For me it’s Mediterranean style ingredients, grown under bright sunshine like tomatoes, olives and peppers. Lush dark green leaves, heart-healthy beans and pulses. A cuisine that makes the most of vegetables, but can also include simply prepared meats and tangy or creamy, indulgent cheeses.

Tuscan Style Stuffed Mushrooms in Creamy Sun Dried Tomato Sauce

Ingredients
Mushrooms:
  1. 4 Portobello mushrooms
  2. 1 large egg
  3. 3 tbsp plain (all-purpose) flour (replace with gluten free flour blend if needed)
  4. 1/4 tsp salt
  5. 1/2 tsp freshly ground black pepper
  6. 1/2 tsp dried oregano
  7. 1/2 tsp dried thyme
  8. 1/2 tsp dried paprika
  9. 1/4 tsp garlic salt
  10. 2 tbsp olive oil
  11. 50 g fresh baby spinach
  12. 60 g soft goats cheese use a vegetarian version if required
  13. 30 g parmesan cheese grated (use a vegetarian hard cheese if required, as parmesan isn't vegetarian)

Sauce:
  1. 1 tbsp olive oil
  2. 1 brown onion peeled and sliced
  3. 2 cloves garlic peeled and minced
  4. 1/2 tsp dried oregano
  5. 1 tsp paprika
  6. 160 g sun dried tomatoes I like the bright red one from the deli counter
  7. 1 red bell pepper de-seeded and sliced
  8. 1 medium courgette zucchini chopped into chunks
  9. 90 ml white wine
  10. 120 ml vegetable stock
  11. pinch of salt and pepper
  12. 90 ml double (heavy) cream
  13. 50 g parmesan cheese grated (use a vegetarian hard cheese if required, as parmesan isn't vegetarian)
  14. 90 g fresh baby spinach
  15. 1 tbsp chopped parsley
  16. UK (metric) - **Convert to US Measures**


Instructions
  1. Cut the stalk out of the mushrooms and finely chop them.

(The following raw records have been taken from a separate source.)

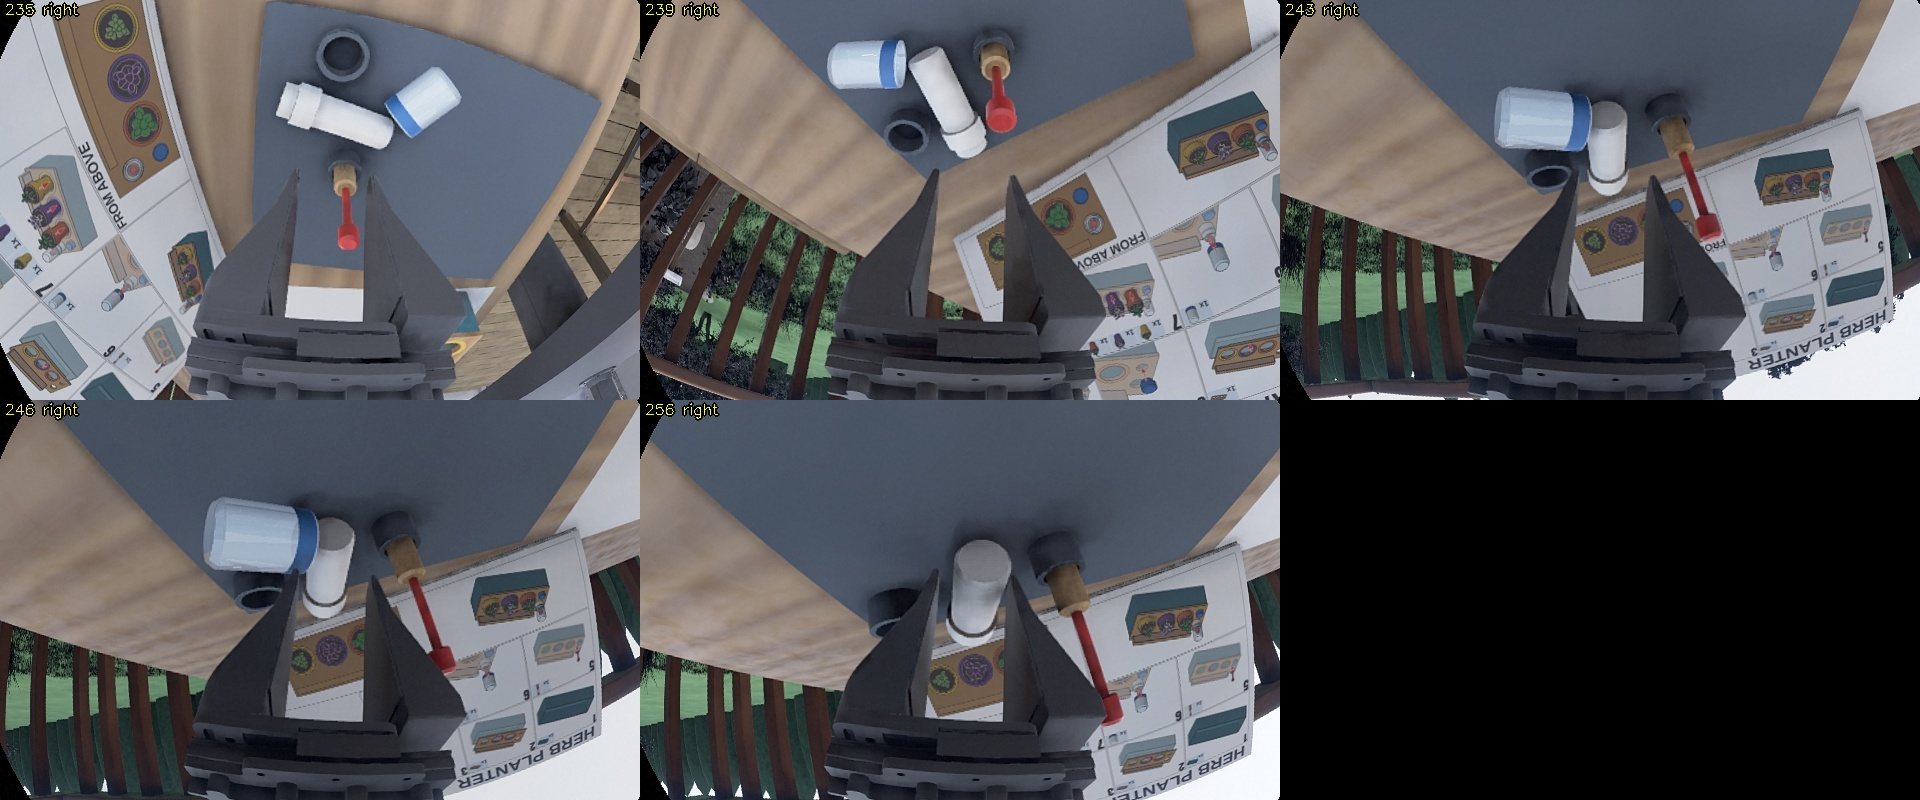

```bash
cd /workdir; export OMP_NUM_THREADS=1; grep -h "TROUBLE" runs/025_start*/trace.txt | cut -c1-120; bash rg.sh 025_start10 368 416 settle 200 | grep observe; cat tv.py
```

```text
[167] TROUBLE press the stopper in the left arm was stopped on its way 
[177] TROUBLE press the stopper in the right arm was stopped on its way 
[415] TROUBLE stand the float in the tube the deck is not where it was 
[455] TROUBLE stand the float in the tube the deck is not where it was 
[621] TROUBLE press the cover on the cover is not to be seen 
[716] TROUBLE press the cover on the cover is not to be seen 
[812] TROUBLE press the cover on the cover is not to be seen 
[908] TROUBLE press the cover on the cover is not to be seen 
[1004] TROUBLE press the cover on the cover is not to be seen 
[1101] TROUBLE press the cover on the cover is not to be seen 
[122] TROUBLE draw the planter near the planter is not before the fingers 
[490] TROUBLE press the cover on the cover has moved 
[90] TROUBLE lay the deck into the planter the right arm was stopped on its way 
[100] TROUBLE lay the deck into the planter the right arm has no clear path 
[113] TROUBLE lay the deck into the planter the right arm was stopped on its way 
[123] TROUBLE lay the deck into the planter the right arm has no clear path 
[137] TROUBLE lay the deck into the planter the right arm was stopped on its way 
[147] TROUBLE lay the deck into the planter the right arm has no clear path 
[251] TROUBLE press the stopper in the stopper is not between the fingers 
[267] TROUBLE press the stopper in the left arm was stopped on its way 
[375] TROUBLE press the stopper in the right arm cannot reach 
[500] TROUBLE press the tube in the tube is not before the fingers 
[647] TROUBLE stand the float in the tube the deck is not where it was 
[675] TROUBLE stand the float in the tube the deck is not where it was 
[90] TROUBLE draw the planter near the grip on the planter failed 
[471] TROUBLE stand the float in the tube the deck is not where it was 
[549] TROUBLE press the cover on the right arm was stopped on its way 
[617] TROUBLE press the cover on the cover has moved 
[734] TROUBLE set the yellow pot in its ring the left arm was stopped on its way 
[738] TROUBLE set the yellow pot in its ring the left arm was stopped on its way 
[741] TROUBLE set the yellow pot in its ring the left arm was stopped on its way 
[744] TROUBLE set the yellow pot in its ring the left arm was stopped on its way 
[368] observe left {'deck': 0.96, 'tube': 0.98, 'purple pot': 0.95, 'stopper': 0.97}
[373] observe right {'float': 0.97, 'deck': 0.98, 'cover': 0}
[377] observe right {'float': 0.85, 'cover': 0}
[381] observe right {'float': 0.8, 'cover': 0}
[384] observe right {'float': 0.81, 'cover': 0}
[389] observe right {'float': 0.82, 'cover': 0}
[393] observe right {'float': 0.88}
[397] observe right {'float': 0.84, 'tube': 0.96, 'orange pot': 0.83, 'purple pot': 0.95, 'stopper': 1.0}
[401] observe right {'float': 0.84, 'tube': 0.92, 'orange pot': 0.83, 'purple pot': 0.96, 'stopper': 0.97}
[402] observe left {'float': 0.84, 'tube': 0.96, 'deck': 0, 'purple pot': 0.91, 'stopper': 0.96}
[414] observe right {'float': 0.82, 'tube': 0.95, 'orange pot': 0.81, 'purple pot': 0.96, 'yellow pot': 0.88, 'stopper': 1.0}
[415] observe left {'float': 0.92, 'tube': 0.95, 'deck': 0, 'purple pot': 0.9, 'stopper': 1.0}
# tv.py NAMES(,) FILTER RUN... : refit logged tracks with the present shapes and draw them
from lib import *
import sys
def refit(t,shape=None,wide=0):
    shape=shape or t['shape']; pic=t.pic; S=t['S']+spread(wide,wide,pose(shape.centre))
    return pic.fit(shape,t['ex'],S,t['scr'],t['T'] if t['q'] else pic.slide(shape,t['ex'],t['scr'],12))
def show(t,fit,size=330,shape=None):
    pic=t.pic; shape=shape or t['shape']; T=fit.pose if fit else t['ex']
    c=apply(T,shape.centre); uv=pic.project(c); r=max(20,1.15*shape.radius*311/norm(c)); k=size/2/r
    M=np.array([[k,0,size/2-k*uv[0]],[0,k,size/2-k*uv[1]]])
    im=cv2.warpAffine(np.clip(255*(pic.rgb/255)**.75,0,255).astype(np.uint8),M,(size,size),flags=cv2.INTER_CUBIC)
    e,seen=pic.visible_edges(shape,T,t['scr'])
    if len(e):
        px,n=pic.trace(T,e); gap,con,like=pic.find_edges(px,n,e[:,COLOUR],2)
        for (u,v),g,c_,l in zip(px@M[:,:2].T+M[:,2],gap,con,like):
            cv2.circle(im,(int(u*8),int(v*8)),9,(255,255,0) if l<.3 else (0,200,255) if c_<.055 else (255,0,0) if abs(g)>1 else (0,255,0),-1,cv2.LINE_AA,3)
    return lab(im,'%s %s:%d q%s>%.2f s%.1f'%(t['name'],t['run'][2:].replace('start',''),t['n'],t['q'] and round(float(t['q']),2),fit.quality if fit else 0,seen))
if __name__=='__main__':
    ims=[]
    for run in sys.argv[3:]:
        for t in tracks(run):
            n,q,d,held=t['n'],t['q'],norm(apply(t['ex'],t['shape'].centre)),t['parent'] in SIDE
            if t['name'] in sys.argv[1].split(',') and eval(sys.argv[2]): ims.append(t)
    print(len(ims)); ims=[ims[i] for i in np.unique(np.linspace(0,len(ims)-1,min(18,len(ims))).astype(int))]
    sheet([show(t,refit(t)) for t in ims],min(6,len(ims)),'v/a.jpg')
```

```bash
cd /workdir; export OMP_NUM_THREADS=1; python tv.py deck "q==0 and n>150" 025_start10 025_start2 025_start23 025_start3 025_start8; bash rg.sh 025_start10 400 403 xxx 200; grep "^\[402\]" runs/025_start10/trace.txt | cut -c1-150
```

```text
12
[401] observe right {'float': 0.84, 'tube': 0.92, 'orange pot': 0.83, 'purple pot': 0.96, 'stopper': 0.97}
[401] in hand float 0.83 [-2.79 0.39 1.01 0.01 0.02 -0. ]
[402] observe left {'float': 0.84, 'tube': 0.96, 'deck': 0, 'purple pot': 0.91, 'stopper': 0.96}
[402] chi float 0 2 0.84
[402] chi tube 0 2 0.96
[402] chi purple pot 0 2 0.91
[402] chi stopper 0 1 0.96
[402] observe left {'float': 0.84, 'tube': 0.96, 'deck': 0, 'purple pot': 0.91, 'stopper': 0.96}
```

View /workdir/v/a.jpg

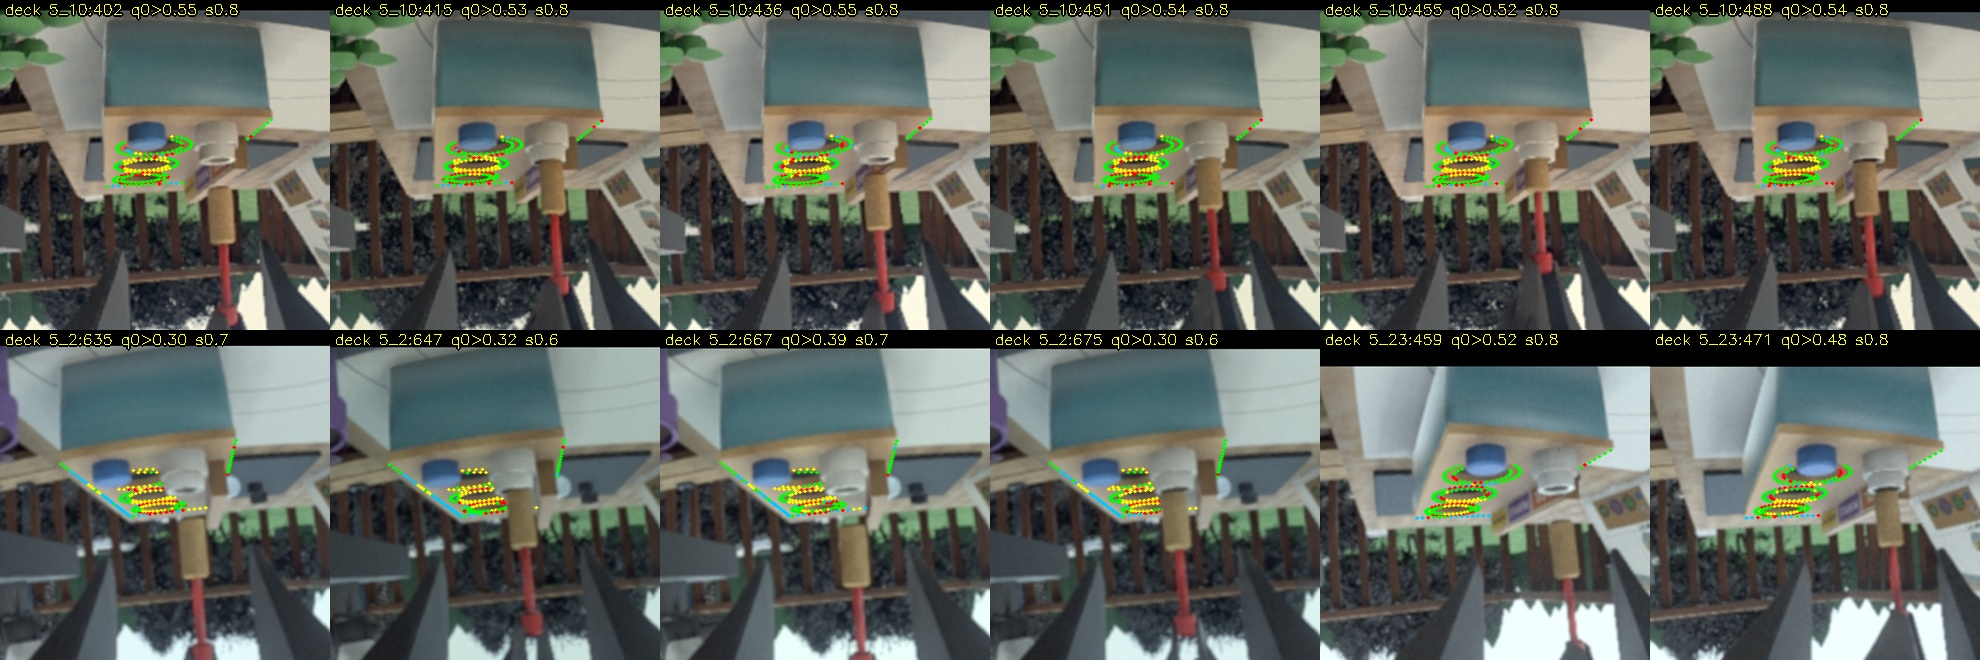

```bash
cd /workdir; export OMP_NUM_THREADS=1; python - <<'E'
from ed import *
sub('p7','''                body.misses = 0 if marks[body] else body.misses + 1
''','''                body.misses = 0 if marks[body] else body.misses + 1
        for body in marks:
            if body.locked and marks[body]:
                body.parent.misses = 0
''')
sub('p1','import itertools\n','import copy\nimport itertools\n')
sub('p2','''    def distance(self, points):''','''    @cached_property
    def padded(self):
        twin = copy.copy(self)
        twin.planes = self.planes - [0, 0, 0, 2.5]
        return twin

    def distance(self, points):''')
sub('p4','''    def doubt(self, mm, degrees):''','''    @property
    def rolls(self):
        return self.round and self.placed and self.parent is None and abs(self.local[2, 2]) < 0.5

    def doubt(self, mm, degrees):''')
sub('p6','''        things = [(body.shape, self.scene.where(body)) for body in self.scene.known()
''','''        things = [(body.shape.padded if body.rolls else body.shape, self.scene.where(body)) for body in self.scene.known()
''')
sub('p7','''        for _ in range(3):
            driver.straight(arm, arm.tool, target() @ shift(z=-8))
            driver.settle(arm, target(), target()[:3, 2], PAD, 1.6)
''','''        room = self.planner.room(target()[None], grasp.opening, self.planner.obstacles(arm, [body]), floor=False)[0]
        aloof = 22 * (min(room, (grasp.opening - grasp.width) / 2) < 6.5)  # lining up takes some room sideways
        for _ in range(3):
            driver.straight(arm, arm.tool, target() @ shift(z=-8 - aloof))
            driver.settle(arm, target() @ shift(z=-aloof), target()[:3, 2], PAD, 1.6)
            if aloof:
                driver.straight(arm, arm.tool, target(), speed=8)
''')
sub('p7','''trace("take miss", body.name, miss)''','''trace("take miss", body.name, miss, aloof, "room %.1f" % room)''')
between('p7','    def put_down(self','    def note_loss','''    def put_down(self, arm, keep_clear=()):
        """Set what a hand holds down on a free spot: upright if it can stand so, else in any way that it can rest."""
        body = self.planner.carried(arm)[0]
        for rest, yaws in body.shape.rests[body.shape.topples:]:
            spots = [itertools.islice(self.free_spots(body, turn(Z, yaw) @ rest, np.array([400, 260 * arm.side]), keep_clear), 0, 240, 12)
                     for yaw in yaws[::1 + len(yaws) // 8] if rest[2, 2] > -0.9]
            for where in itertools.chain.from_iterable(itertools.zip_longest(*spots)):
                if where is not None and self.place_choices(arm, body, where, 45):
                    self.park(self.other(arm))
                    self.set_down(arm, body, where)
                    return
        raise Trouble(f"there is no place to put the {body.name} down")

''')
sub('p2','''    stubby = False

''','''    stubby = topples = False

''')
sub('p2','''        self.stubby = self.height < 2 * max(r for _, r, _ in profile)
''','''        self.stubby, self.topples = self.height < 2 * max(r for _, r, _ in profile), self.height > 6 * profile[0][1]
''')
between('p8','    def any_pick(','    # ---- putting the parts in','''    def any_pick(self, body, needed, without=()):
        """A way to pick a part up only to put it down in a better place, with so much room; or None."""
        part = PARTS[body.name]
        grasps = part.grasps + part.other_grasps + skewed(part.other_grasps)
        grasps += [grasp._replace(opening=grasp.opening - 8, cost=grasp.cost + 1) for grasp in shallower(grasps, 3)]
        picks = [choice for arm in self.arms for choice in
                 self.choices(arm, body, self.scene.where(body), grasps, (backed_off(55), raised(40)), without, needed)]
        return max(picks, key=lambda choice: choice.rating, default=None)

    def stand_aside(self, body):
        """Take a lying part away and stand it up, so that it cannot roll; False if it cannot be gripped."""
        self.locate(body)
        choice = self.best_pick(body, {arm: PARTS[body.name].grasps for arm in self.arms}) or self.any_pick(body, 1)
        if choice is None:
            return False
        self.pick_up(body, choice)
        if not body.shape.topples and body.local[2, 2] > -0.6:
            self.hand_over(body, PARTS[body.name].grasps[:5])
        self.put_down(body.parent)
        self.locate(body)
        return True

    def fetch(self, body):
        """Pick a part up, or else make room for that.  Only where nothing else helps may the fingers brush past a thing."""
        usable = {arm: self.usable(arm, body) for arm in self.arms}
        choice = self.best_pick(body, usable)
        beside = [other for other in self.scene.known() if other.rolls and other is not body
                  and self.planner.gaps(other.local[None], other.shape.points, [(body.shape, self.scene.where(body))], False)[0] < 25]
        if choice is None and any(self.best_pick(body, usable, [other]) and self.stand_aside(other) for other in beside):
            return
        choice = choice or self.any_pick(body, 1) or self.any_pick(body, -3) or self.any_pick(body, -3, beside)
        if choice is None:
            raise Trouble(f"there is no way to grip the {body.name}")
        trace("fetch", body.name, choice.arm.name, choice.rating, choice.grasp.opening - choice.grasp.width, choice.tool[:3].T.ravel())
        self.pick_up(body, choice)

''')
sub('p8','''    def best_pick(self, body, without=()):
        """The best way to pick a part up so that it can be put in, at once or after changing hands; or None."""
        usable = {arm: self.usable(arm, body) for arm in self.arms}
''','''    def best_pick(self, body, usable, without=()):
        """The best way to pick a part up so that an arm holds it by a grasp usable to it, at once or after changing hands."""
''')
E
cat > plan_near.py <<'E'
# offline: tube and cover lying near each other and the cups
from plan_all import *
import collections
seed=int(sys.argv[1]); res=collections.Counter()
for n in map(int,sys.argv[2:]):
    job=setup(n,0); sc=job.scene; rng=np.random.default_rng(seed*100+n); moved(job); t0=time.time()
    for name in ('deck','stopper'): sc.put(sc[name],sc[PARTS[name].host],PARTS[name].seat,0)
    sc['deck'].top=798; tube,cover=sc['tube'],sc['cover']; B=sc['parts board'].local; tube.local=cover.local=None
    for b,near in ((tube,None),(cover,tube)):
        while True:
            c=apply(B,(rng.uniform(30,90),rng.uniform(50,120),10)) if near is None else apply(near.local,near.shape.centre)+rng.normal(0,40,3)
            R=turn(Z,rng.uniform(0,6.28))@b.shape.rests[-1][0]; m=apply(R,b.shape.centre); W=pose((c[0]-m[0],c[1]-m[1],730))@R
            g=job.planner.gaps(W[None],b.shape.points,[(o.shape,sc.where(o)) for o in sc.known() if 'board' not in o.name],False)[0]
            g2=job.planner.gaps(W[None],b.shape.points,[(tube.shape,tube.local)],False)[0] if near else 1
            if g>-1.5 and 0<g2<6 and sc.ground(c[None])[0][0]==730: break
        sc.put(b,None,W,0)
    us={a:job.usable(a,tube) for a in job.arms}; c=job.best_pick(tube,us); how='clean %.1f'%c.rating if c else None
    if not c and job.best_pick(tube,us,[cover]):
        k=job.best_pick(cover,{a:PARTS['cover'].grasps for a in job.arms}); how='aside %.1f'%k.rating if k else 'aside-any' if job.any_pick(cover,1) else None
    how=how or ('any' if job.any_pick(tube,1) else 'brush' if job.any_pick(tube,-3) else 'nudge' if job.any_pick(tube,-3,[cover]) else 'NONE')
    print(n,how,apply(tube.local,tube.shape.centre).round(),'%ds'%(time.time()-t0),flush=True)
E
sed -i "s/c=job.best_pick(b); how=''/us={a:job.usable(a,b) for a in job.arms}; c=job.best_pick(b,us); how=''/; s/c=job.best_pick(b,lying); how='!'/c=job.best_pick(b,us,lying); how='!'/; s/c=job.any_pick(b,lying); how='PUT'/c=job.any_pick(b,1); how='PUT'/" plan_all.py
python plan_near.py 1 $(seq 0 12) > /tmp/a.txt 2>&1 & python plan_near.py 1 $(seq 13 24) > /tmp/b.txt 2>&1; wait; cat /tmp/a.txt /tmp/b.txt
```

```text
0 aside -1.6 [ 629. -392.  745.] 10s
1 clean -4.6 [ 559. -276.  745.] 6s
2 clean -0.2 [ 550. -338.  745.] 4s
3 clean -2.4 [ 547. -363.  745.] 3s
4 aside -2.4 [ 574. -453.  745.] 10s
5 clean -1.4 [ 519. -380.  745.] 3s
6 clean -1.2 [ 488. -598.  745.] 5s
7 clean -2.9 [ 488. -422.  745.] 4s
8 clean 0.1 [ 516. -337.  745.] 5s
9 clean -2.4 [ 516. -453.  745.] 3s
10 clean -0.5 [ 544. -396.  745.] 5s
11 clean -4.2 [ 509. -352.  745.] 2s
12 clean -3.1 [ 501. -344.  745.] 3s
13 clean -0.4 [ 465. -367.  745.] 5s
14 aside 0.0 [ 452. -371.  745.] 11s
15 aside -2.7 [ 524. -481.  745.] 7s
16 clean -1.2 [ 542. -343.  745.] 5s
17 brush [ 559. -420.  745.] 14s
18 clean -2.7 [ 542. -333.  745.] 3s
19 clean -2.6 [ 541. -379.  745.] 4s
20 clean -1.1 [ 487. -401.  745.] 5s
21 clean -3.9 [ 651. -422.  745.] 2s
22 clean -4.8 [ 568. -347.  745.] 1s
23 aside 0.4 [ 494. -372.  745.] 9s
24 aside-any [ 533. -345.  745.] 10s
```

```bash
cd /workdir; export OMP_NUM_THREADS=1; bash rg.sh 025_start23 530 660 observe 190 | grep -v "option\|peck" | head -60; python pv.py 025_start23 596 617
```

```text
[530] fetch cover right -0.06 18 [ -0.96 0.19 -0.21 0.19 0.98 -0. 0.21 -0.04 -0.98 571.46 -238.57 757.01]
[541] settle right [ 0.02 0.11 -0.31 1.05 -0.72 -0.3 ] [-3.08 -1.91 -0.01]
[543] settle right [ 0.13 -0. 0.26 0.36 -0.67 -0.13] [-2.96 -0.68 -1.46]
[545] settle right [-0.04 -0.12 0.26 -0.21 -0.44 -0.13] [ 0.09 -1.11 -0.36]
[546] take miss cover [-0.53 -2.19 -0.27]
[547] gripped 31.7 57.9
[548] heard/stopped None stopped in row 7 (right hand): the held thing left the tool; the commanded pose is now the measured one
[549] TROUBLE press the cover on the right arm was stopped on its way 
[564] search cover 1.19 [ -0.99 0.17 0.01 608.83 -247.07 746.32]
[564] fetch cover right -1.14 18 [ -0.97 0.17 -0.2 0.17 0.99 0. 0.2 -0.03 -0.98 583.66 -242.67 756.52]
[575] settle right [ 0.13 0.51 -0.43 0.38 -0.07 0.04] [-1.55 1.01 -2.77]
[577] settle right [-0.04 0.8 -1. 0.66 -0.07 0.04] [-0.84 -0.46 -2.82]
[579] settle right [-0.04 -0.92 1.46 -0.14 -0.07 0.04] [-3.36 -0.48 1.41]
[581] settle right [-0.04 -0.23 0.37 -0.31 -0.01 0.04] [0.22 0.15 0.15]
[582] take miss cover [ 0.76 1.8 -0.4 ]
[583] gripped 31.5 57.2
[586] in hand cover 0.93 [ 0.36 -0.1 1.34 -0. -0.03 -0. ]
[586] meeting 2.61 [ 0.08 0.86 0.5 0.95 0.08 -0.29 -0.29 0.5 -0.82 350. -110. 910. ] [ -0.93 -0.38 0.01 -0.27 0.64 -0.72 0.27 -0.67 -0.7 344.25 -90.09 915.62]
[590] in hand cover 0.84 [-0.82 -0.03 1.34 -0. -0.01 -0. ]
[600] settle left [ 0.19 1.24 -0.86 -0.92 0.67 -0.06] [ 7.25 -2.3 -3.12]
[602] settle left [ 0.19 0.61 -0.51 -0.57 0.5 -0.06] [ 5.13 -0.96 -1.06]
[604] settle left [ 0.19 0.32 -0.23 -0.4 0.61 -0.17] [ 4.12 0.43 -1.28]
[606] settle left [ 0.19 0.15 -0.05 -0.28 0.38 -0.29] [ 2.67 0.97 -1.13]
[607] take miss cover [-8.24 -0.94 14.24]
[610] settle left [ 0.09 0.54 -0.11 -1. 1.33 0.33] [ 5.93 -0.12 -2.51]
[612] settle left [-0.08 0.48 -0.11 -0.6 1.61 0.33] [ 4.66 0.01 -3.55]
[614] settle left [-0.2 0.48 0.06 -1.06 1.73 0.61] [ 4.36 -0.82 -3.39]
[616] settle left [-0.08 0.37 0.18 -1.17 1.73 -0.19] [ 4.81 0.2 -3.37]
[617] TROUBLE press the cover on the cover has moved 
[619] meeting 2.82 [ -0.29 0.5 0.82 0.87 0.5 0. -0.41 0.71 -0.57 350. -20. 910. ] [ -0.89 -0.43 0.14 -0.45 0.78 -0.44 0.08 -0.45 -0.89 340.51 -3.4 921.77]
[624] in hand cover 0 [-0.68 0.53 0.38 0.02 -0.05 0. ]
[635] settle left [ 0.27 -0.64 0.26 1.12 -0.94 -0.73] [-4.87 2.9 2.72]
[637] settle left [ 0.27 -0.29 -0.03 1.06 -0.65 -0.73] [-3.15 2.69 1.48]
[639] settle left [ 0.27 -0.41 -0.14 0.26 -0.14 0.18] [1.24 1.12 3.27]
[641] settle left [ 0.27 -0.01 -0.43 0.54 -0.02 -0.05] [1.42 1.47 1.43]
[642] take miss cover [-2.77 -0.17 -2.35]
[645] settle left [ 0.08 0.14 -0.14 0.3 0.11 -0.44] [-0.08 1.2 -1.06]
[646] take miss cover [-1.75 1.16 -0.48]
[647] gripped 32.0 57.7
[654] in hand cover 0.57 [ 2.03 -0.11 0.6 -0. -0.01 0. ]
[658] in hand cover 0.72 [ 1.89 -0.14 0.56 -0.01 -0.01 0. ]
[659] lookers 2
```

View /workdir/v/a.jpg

They can go in the sauce later.
  2. Whisk the egg lightly in a shallow bowl.
  3. In a separate shallow bowl, mix together the flour, salt, pepper, oregano, thyme, paprika and garlic salt.
  4. Heat the olive oil in a large frying pan (skillet) on a medium-to-high heat. Dip the mushrooms in the egg (all over), then dip in the flour mixture. Coat the outside of the mushrooms, but try not to get too much flour in the inside bit.
  5. ....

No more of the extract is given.